I did my calculations using Python and a small amount of inline C++, using the Numpy and Weave libraries.
My approach is based on simonfunk's SVD method. That is, we predict a user's rating of a movie by taking the dot product of two vectors, one corresponding to the movie and one corresponding to the user.
My twist on this approach was to use a Bayesian sampler. Instead of seeking a single best model (set of vectors for movies and users), we sample from the posterior distribution of all possible models. For each sample, rating predictions are made, and the final prediction is the average of these sample predictions.

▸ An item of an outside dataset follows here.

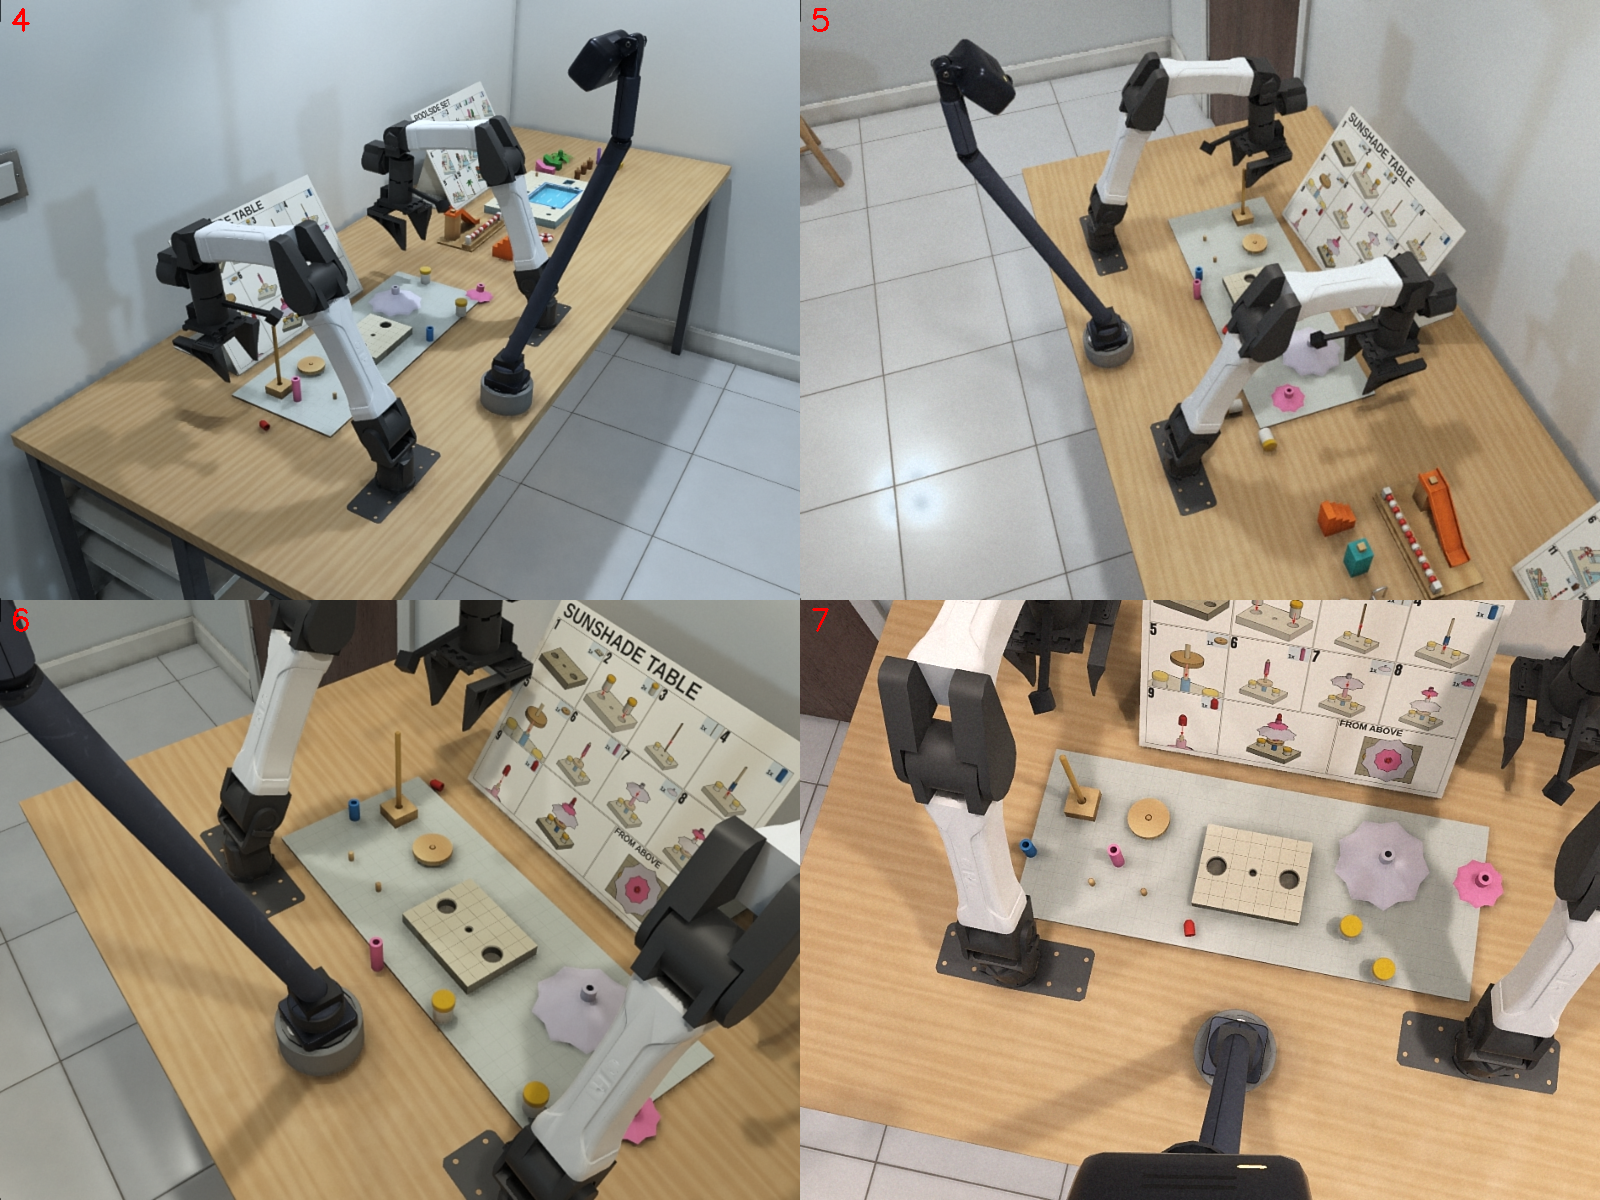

The sampler used was a Gibbs sampler. Initial movie and user vectors take random values. To produce a new sample one iterates:
- Sample movie vectors, given current user vectors
- Sample user vectors, given current movie vectors
An Empirical Bayesian conjugate prior was used. That is, when sampling each movie vector we have an apriori expectation that the vector will have a multivariate Gaussian distribution estimated using all current movie vectors. We then examine each known rating for that movie in turn, updating our beliefs appropriately (thus shrinking the multivariate Gaussian distribution). A sample is then drawn from the distribution obtained after examining all known ratings for that movie. The same process is used for user vectors.
Note that unlike simonfunk, who builds up his vectors one element at a time, my approach produces every element of the vector in one step (using some fairly simple linear algebra). The book "Bayesian Data Analysis" describes the necessary equations to do this.
The RMSE of 0.8937 was obtained using 256 element vectors, and took several weeks to compute on a 3GHz PC.